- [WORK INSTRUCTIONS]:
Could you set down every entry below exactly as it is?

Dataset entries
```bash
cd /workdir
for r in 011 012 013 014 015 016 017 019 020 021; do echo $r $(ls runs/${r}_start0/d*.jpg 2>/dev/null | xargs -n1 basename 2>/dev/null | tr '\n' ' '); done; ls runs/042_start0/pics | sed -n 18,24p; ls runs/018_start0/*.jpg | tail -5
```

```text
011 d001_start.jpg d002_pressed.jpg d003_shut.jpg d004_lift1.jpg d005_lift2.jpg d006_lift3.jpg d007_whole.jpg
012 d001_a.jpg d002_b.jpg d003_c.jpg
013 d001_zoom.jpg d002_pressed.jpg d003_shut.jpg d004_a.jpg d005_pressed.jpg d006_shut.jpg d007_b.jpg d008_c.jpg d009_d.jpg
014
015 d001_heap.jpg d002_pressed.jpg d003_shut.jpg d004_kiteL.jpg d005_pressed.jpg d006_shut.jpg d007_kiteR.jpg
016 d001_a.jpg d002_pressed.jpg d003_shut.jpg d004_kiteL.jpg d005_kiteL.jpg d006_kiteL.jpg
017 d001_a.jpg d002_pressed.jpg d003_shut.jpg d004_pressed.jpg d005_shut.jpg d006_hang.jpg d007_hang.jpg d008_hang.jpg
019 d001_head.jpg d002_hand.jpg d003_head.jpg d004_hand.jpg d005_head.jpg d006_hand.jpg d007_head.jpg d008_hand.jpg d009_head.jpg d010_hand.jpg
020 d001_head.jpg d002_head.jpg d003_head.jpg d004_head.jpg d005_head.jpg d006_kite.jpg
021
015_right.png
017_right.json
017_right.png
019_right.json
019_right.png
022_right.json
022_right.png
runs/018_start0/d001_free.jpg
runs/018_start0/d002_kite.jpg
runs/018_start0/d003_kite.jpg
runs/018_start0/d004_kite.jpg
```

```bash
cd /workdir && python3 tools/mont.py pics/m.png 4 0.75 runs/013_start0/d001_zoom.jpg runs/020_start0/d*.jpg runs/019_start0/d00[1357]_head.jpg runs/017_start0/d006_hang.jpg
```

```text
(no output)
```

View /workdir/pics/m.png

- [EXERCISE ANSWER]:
```bash
cd /workdir
for r in 011 012 013 014 015 016 017 019 020 021; do echo $r $(ls runs/${r}_start0/d*.jpg 2>/dev/null | xargs -n1 basename 2>/dev/null | tr '\n' ' '); done; ls runs/042_start0/pics | sed -n 18,24p; ls runs/018_start0/*.jpg | tail -5
```

```text
011 d001_start.jpg d002_pressed.jpg d003_shut.jpg d004_lift1.jpg d005_lift2.jpg d006_lift3.jpg d007_whole.jpg
012 d001_a.jpg d002_b.jpg d003_c.jpg
013 d001_zoom.jpg d002_pressed.jpg d003_shut.jpg d004_a.jpg d005_pressed.jpg d006_shut.jpg d007_b.jpg d008_c.jpg d009_d.jpg
014
015 d001_heap.jpg d002_pressed.jpg d003_shut.jpg d004_kiteL.jpg d005_pressed.jpg d006_shut.jpg d007_kiteR.jpg
016 d001_a.jpg d002_pressed.jpg d003_shut.jpg d004_kiteL.jpg d005_kiteL.jpg d006_kiteL.jpg
017 d001_a.jpg d002_pressed.jpg d003_shut.jpg d004_pressed.jpg d005_shut.jpg d006_hang.jpg d007_hang.jpg d008_hang.jpg
019 d001_head.jpg d002_hand.jpg d003_head.jpg d004_hand.jpg d005_head.jpg d006_hand.jpg d007_head.jpg d008_hand.jpg d009_head.jpg d010_hand.jpg
020 d001_head.jpg d002_head.jpg d003_head.jpg d004_head.jpg d005_head.jpg d006_kite.jpg
021
015_right.png
017_right.json
017_right.png
019_right.json
019_right.png
022_right.json
022_right.png
runs/018_start0/d001_free.jpg
runs/018_start0/d002_kite.jpg
runs/018_start0/d003_kite.jpg
runs/018_start0/d004_kite.jpg
```

```bash
cd /workdir && python3 tools/mont.py pics/m.png 4 0.75 runs/013_start0/d001_zoom.jpg runs/020_start0/d*.jpg runs/019_start0/d00[1357]_head.jpg runs/017_start0/d006_hang.jpg
```

```text
(no output)
```

View /workdir/pics/m.png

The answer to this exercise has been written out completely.